Occorre che la vita presbiterale incarni, cioè, questo modello relazionale che Gesù propone e che ruota interamente attorno alla reciprocità. Ricordiamoci che Dio abita "al centro del villaggio".

Se è vero che la reciprocità nel riconoscimento e nell’accoglienza dell’altro, nel dono e nella comunicazione di sé, non solo apre un nuovo modo di stare insieme, di vivere con l’altro ma racchiude tutta la novità della relazione cristiana, intesa come incarnazione della relazione trinitaria, quanto più la spiritualità di comunione dovrebbe permeare la vita e la fraternità presbiterale.

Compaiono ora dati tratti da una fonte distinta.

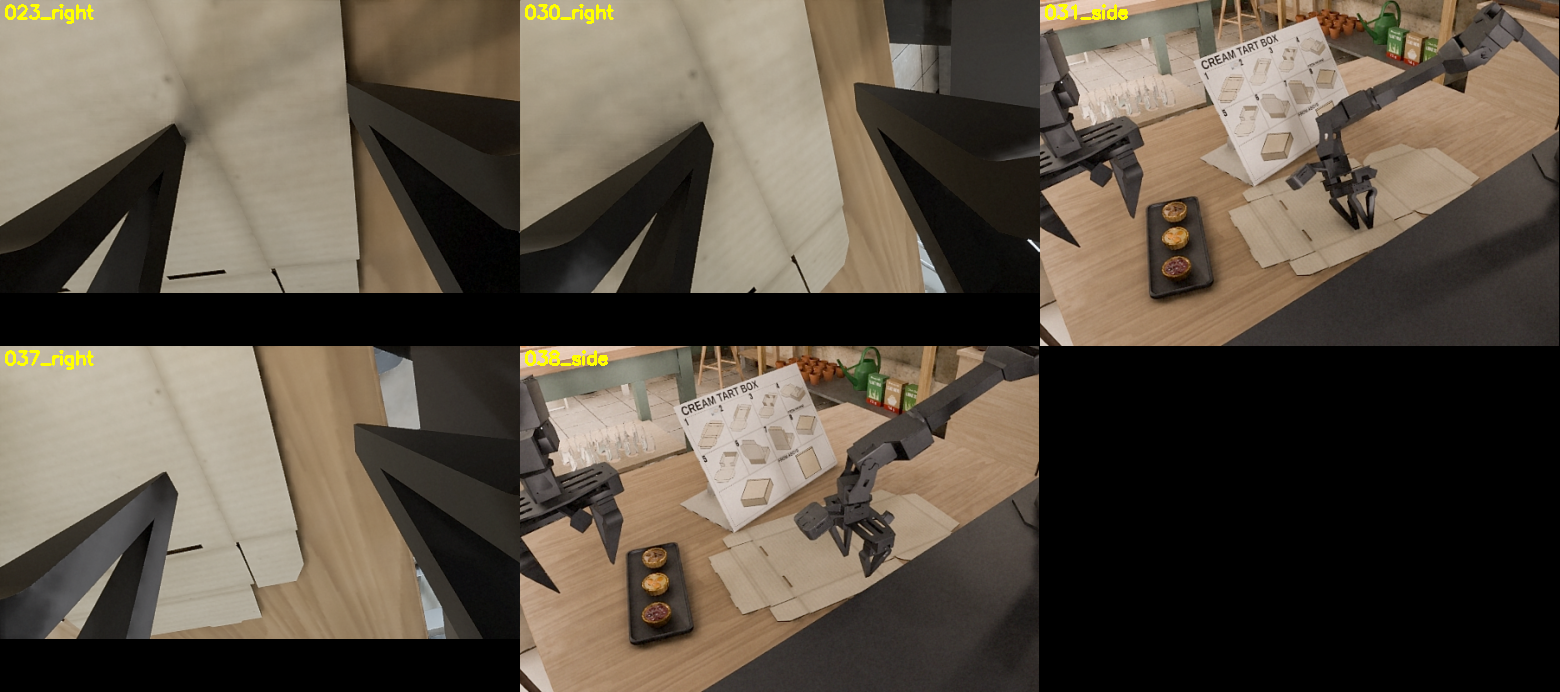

Nella vita del presbitero deve trovare forza questo concetto. Oltre che per la testimonianza cristiana da portare agli altri fratelli, dobbiamo sentire il bisogno di una fraternità presbiterale propriamente come luogo di santificazione e di crescita nella comunione tra noi.

È in questo esserci per gli altri presbiteri che partecipiamo così all’esserci stesso di Gesù tra noi. Lì, cioè, sarà il luogo dove trova spazio la presenza di Cristo.

Non dimentichiamo pertanto quanto ci ha ricordato Giovanni Paolo II nella Novo Millennio ineunte, dove soprattutto sottolinea la necessità di promuovere una "spiritualità di comunione" che è capace di permeare la vita della Chiesa a tutti i livelli, compresi noi presbiteri. E nel caso nostro la comunione nascerà dalla capacità di sentire il confratello "come uno che mi appartiene, per saper condividere le sue gioie, le sue sofferenze, per intuire i suoi desideri e prendersi cura dei suoi bisogni, per offrirgli una vera e profonda amicizia" (Novo Millennio ineunte, 43).

Ritengo che la via alla santità presbiterale non può fare a meno per noi della presenza dell’altro presbitero, è percorsa con quest’altro, in sua compagnia, insieme a lui e in comunione con lui, in un rapporto di piena e continua reciprocità.

 

Fraternità presbiterale, luogo di crescita

Si dice che gli uomini sono in grado di sopportare qualsiasi condizione, salvo quella di non essere importanti per qualcuno. E ciò avviene nel caso dell’isolamento, quando cioè si sperimenta di sentirsi senza legami significativi. Nessun uomo può vivere nell’isolamento. Fa soffrire tutto questo ancor più quando si verifica nei confronti dei presbiteri. Il miglior modo per non caderci o per uscirne eventualmente fuori sta propriamente nella relazione presbiterale.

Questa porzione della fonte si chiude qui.